Lord Lester today urged the newly-formed joint committee on the draft defamation bill not to try to tackle a privacy law within the legislation.
Giving oral evidence before the committee, where he praised the government’s draft bill, he said he was “not enthusiastic” about privacy law.
The one thing I would say to this committee is that if you want to kill defamation law reform you will start by going into privacy and saying that needs to be tackled in the same bill. Because I promise you the plan to have an actual bill come out next May and be enacted next year will not happen if you get involved in the thickets of privacy at the same time.
In a following discussion on the power to make decisions on a day-to-day basis on what becomes public knowledge, he added that he “strongly believed” in self-regulation.
That is why I continue notwithstanding in the Ministry of Justice’s draft that having regard to adherence to professional codes needs to be written into the responsible journalism defence to emphasise that the judgements are for the editor or reporter, not for the court … Judges are not editors, reporters and are not competent to act in place of editors and reporters.
The law therefore needs to encourage self regulation. The Press Complaints Commission needs to be able to give effective remedies to keep the courts away.

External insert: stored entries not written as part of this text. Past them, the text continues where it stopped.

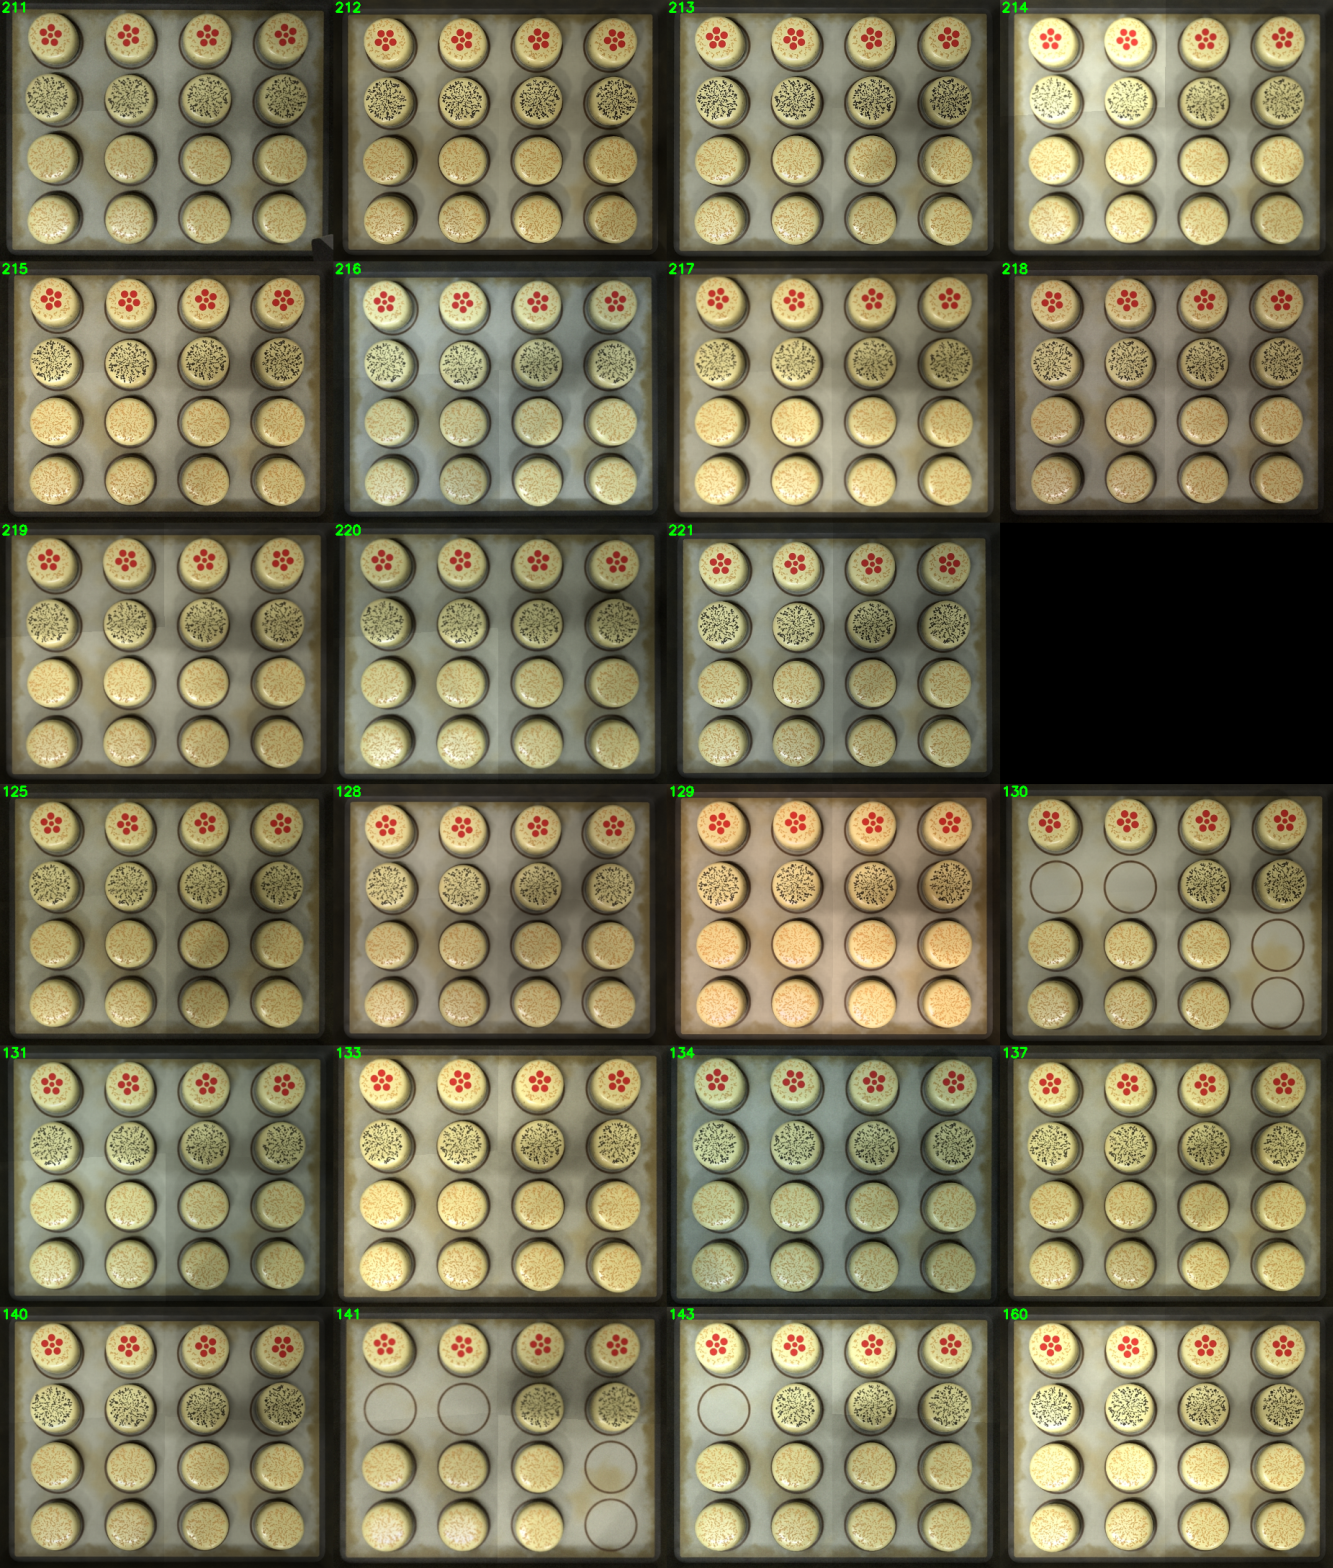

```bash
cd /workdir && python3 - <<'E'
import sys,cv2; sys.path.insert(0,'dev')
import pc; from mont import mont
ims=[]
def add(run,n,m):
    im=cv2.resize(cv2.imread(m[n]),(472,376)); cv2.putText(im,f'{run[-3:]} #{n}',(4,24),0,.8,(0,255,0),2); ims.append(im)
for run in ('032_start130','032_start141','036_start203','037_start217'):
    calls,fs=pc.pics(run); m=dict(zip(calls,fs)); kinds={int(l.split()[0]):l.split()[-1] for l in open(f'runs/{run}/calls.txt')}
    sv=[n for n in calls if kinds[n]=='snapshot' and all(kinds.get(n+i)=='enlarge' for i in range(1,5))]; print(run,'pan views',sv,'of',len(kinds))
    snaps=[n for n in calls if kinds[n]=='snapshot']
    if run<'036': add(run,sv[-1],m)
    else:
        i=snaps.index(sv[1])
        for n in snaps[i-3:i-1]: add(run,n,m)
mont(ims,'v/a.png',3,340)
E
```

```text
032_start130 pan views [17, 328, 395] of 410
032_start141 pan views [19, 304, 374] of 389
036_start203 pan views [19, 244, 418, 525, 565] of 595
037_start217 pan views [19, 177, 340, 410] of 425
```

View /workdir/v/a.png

Ultimately I think that a free press is obviously essential to democracy and the judgements have to be made by the profession … you will notice that in all the fuss about injunctions, super injunctions and privacy, that is a fuss which is made very often by newspapers that earn a living by trading in publishing private information to the public and good luck to them, but if you take a newspaper which does serious investigative reporting … if you are a responsible profession and you then take advantage for example of my Reynolds defence you’ll be able to tackle that.